10 Design Patterns every Software Architect and Software Engineer must know
Any business exists to solve a real human problem. It could be to increase speed, reduce cost, improve convenience, add pleasure to life or make the knowledge available at the fingertips. Technology often used to solve these business problems. But then why the design patterns are important? Typical challenges with IT system are Availability, Scalability, Resiliency, Data Management, Performance and Security. Before going into design patterns it is important to get clarity of these words.
Availability: Availability is the percentage of time system is up in a defined timeframe. A system can be down because of multiple reasons like software errors, network issues, load issues, DDos (Distributed Denial of Service) attacks and infrastructure hardware issues.

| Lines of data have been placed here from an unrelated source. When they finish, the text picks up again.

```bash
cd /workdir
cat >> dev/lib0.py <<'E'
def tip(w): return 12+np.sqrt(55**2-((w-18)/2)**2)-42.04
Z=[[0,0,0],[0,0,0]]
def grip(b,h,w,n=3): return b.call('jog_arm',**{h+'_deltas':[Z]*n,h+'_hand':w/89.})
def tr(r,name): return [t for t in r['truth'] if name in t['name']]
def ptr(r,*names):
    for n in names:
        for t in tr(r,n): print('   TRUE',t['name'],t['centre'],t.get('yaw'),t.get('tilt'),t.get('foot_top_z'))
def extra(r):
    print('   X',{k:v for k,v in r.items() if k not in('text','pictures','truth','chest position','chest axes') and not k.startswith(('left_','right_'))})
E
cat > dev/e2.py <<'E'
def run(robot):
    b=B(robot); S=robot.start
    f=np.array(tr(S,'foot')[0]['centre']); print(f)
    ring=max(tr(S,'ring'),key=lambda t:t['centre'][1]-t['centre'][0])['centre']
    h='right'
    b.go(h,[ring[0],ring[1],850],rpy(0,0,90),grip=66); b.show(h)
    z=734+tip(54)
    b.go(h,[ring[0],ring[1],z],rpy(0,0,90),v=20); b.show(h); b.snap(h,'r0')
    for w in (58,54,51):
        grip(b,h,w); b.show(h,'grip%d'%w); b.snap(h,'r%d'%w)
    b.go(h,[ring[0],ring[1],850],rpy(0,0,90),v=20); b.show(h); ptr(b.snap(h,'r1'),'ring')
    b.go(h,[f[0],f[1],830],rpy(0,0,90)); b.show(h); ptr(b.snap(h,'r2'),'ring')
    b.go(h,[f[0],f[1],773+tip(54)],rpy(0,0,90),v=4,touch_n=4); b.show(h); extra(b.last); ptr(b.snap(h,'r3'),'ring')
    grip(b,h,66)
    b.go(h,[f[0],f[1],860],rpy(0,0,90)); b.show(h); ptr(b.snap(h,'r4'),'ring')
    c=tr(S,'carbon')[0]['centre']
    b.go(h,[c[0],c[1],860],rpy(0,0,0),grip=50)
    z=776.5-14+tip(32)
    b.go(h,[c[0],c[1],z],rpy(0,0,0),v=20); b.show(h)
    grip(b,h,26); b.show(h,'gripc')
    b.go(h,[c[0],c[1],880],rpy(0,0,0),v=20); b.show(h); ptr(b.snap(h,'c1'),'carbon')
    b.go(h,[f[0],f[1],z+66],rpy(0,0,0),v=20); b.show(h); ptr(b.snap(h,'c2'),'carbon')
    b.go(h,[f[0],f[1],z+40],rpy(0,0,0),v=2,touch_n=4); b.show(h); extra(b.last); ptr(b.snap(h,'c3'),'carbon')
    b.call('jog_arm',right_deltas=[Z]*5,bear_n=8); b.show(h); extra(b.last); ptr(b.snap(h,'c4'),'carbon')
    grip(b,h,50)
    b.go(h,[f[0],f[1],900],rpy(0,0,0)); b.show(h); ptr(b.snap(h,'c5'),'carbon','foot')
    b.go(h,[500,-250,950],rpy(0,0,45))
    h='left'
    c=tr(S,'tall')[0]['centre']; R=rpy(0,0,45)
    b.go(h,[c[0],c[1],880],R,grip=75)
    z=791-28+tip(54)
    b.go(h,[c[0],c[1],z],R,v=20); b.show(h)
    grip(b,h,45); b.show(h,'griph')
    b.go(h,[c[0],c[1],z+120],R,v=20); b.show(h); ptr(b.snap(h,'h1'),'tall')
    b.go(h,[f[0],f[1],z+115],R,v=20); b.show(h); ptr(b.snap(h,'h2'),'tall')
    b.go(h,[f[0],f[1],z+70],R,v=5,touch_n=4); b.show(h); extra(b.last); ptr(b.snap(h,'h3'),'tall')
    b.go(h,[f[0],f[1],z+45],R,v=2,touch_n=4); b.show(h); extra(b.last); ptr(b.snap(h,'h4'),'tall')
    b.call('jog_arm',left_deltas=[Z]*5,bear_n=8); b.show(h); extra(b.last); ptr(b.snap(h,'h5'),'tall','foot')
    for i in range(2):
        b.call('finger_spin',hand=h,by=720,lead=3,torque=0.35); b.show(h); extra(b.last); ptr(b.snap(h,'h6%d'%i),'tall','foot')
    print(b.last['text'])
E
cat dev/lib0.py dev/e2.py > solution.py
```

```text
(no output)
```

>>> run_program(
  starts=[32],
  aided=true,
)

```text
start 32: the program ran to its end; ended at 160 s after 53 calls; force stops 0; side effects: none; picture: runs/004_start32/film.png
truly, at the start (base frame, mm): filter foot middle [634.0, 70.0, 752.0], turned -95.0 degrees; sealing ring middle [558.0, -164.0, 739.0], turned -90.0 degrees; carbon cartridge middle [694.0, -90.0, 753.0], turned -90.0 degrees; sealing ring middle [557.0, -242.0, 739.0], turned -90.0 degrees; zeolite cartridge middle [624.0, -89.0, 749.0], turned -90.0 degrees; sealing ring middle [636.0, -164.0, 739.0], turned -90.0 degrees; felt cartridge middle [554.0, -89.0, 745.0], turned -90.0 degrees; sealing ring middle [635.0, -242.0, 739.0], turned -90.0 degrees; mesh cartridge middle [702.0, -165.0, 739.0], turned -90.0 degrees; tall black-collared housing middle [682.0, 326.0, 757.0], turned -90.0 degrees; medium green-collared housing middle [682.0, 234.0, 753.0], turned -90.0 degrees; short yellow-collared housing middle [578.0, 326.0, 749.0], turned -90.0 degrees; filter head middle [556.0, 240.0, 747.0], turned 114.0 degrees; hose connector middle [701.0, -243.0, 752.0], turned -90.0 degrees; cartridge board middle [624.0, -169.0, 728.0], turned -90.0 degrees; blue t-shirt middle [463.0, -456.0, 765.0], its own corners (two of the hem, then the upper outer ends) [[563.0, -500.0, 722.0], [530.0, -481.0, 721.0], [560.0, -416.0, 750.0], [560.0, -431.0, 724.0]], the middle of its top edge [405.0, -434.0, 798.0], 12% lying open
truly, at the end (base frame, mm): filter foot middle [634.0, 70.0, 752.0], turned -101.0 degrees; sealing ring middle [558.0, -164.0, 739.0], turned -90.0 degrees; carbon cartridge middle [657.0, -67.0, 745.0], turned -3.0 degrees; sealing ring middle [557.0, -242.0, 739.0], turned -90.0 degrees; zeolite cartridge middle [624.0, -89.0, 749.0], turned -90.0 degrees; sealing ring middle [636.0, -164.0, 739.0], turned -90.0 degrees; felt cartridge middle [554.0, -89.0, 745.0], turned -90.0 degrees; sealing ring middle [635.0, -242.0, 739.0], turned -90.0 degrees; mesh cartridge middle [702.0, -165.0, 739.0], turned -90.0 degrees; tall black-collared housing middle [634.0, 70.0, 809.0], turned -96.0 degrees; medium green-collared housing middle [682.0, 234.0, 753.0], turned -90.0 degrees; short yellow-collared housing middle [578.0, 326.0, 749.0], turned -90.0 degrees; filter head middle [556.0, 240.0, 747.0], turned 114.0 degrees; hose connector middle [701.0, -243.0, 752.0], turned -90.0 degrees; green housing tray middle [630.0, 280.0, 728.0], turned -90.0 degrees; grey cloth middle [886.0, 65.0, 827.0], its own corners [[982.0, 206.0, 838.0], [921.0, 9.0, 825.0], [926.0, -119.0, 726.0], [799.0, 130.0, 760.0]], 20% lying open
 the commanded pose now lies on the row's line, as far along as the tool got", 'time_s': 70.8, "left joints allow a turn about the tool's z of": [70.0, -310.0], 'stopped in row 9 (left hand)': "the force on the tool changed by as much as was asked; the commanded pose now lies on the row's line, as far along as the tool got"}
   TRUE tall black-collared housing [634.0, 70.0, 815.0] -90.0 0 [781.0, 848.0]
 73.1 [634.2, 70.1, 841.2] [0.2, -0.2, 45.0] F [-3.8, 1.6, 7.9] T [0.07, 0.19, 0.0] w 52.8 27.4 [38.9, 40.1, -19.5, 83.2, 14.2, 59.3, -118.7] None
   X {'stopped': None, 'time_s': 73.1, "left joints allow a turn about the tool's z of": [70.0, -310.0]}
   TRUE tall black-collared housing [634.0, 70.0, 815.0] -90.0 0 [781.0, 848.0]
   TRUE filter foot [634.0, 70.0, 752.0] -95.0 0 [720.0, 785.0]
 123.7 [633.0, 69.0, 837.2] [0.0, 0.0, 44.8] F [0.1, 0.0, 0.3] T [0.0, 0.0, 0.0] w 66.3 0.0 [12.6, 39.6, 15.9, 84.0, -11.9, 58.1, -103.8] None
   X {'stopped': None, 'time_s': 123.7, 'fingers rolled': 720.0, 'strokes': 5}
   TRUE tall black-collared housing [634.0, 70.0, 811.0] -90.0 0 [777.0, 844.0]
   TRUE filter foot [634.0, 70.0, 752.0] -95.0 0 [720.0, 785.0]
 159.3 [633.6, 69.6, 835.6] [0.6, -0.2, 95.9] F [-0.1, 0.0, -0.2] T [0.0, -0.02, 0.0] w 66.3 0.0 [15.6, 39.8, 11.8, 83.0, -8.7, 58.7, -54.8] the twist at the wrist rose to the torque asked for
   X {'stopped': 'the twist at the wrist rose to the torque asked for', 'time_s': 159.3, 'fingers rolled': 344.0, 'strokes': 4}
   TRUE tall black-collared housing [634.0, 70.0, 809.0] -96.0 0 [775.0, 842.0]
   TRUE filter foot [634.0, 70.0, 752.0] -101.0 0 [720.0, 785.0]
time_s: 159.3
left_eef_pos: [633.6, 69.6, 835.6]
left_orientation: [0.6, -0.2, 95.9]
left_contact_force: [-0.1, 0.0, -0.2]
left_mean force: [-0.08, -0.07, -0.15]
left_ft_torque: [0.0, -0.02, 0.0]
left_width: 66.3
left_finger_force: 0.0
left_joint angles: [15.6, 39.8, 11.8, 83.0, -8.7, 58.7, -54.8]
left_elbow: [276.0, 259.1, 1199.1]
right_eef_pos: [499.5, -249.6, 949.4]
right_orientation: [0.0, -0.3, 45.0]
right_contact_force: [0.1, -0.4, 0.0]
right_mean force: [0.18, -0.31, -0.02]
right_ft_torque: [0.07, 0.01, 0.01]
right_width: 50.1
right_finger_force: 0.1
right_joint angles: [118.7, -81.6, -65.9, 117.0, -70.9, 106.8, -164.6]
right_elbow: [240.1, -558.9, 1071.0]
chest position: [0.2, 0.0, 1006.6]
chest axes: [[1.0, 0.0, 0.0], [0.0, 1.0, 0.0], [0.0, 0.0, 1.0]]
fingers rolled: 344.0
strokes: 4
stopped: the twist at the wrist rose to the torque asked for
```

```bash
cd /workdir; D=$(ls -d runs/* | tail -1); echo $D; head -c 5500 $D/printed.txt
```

Availability is measured as a percentage as below.
Scalability: In 2014, Flipkart - an Indian online retailer went on to apologise to customers as big billion sale could not cope up with customer demands because of scalability issues. Scalability is a factor of computing resources, data storage needs, messaging infrastructure and cost. There are two ways to sort out scalability issues. The first one is vertical scaling where you would keep on increasing the capacity of the resources the second one is horizontal scalability where you add more nodes. There are pros and cons with either of these approaches. Typically, vertical scaling is faster, but has limitation beyond a certain point of time and horizontal scaling takes more time and offers close to infinity scaling.
Scalability is how the system resources can cope up with unpredictable customer demands.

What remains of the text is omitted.